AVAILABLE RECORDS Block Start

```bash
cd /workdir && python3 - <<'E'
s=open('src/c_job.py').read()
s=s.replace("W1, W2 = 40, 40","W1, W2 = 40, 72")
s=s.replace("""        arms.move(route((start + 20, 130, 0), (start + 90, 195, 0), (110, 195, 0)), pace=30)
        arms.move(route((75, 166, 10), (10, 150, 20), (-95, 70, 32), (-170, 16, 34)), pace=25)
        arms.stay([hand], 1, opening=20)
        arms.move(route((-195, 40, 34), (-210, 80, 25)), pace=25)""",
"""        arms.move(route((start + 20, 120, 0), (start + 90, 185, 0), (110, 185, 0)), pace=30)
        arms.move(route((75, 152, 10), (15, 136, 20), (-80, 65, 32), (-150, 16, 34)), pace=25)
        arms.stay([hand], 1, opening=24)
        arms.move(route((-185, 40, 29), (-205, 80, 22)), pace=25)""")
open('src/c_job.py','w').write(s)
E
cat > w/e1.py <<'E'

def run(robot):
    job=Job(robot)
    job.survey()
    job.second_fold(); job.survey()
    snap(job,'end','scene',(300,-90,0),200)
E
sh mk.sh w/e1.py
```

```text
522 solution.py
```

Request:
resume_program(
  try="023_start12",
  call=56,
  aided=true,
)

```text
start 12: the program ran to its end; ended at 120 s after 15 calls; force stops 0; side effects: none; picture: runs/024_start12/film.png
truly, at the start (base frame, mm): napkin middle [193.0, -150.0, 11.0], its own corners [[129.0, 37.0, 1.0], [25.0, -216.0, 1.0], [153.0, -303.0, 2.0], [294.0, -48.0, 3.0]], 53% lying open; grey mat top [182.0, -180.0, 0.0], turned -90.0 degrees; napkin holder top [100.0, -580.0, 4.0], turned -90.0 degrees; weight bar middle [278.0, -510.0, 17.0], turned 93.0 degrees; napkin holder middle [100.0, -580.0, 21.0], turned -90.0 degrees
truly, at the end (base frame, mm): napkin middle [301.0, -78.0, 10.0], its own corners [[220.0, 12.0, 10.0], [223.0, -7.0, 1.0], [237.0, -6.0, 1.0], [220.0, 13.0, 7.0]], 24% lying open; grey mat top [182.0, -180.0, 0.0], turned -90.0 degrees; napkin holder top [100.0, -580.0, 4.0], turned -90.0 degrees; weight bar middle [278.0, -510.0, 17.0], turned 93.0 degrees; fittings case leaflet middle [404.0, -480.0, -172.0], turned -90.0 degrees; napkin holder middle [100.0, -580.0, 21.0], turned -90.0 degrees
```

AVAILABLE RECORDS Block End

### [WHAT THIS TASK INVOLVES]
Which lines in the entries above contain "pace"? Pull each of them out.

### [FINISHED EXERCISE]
s=s.replace("""        arms.move(route((start + 20, 130, 0), (start + 90, 195, 0), (110, 195, 0)), pace=30)
        arms.move(route((75, 166, 10), (10, 150, 20), (-95, 70, 32), (-170, 16, 34)), pace=25)
        arms.move(route((-195, 40, 34), (-210, 80, 25)), pace=25)""",
"""        arms.move(route((start + 20, 120, 0), (start + 90, 185, 0), (110, 185, 0)), pace=30)
        arms.move(route((75, 152, 10), (15, 136, 20), (-80, 65, 32), (-150, 16, 34)), pace=25)
        arms.move(route((-185, 40, 29), (-205, 80, 22)), pace=25)""")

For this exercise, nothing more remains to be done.